- Born: 17 May 1954 Thorn, Netherlands
- Died: 26 November 2022 (aged 68)
- Occupation: Conductor

= Henrie Adams =

Dutch conductor (1954–2022)

Henrie Adams (17 May 1954 – 26 November 2022) was a Dutch conductor. He focused on band music, and was from 1989 to 2019 director of the Spanish Banda Sinfónica de la Sociedad Musical "La Artística" in Buñol, leading them to achieve prizes at international competitions. He conducted them in many recordings. Adams led world premieres of works for symphonic bands, such as Johan de Meij's Symphony No. 3 "Planet Earth", a choral symphony, in 2007. From 2008, he also directed the Orquesta Sinfónica de Castelló in Castellón de la Plana.

==Biography==
Adams played the oboe from the age of eight. From 1969 he was an oboist with the Orchestra St. Michaël Thorn, a concert band, under the conductors Heinz Friesen and Walter Boeykens. After completing his pedagogical academy in Echt, he attended the Maastricht Academy of Music in 1979 and studied oboe and orchestral conducting with Anton Kersjes, Lucas Vis and Pierre Kuijpers. He also had special courses from Pierre Devaux and Enrique García Asensio.

He became conductor of the orchestra Sinfonietta Geleen and orchestra "L'Union", in Heythuysen, the Kerkelijke Harmonie "St. Joseph" Weert (1987–1989) and the (Royal) orchestra "Eendracht" (Meijel). He was also second conductor of Orchestra St. Michaël Thorn and active as a guest conductor with the Limburgs Symfonie Orkest (LSO) in Maastricht, the Royal Military Band "Johan Willem Friso" in The Hague, the Royal Band of the Belgian Guides in Brussels, the symphony orchestra of the Maastricht Academy of Music, Orquesta Sinfónica de Bilbao, Banda Sinfónica Municipal de Madrid, and Orquesta Sinfónica de Valencia.

In 1989 he was hired as chief conductor of the Banda Sinfónica de la Sociedad Musical "La Artística" in Buñol (Spain). He also taught at the local music school. With the band, he became world champion in the Concert Department at the 14th Wereld Muziek Concours (WMC) in Kerkrade in 2001. Under his direction, this orchestra was several times winner of the first prize in the Sección de Honor (the highest division) at the City of Valencia International Band Contest. He conducted the band until 2019.

From 1992 to 1999 he was also conductor of Orquesta Sinfónica Joven de Provincia Valencia. From 2008, he also directed the Orquesta Sinfónica de Castelló in Castellón de la Plana.

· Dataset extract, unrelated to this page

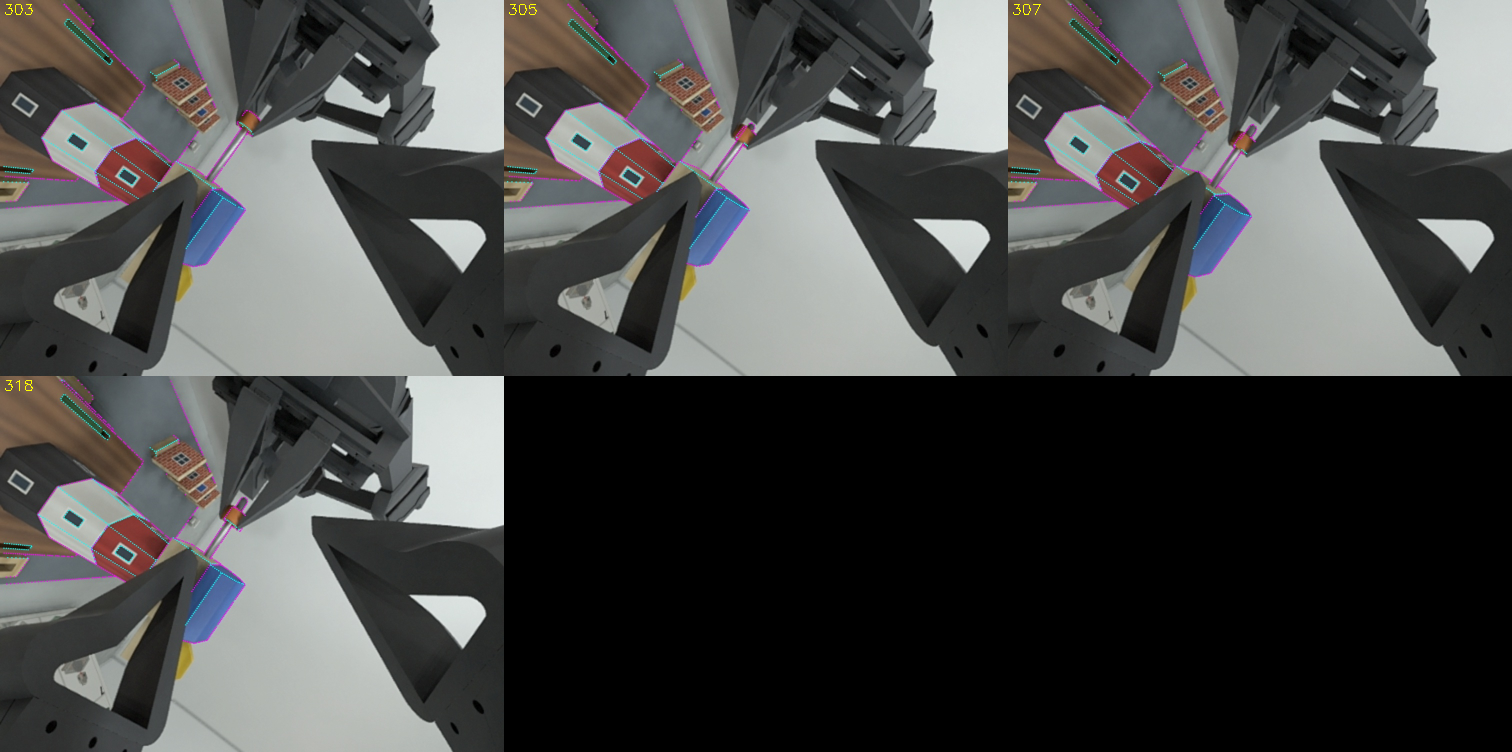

Adams recorded numbers of CDs and DVDs with the Banda Sinfónica de la Sociedad Musical "La Artística". In May 2022, he conducted Royal Military Band Johan Willem Friso on the occasion of the 50th anniversary of the Adams Music Centre in Ittervoort; they played the premiere of Nitescence Crépusculaire by Alexandre Kosmicki. He conducted world premieres of works for band, such as Teo Aparicio-Barberán's States of Mind, his second symphony for band, and Johan de Meij's Symphony No. 3 "Planet Earth", a choral symphony with women's choir, both 2007, and Marc van Delft's Celebration Symphony, Op. 140, in 2008. Thomas Trachsel dedicated his Symphonie No. 2 "von der Angst unserer Zeit" to Adams, who conducted the international premiere in April 2009.

After being ill for some time, Adams died on 26 November 2022, at the age of 68.